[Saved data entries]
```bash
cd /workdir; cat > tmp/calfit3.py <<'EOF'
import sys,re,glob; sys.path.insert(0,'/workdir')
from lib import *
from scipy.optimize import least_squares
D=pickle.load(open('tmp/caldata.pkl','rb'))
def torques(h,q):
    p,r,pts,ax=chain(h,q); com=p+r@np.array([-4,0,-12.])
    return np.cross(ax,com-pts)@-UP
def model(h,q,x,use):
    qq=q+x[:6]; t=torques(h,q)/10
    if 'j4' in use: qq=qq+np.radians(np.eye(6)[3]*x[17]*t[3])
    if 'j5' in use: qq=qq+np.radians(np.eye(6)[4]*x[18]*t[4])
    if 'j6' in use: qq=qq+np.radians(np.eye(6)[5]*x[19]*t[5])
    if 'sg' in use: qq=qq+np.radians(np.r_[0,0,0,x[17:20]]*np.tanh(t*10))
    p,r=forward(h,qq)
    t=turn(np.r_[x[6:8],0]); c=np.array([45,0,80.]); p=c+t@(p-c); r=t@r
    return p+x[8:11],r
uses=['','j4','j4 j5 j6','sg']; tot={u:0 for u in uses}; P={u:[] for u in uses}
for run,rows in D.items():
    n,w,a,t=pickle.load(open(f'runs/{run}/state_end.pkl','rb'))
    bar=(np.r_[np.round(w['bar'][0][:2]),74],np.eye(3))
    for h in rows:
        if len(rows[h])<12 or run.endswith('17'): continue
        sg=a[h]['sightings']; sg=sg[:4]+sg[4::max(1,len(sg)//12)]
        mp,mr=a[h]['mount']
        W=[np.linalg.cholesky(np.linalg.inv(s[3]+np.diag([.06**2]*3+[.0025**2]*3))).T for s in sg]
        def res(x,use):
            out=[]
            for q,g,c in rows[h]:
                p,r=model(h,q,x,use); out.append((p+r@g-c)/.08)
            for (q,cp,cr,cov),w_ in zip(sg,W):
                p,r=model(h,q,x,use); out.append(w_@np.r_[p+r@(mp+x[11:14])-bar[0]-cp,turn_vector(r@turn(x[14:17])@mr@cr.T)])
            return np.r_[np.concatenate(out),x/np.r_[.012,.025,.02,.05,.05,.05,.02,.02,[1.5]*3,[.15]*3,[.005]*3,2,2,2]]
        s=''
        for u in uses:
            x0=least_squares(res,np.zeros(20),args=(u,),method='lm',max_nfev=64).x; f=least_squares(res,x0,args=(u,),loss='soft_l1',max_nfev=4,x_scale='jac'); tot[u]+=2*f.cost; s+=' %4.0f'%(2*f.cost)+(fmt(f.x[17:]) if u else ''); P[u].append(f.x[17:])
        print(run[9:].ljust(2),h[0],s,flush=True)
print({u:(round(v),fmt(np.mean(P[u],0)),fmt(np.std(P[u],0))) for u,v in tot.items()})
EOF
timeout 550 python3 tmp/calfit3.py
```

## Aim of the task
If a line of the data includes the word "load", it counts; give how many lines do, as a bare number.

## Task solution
2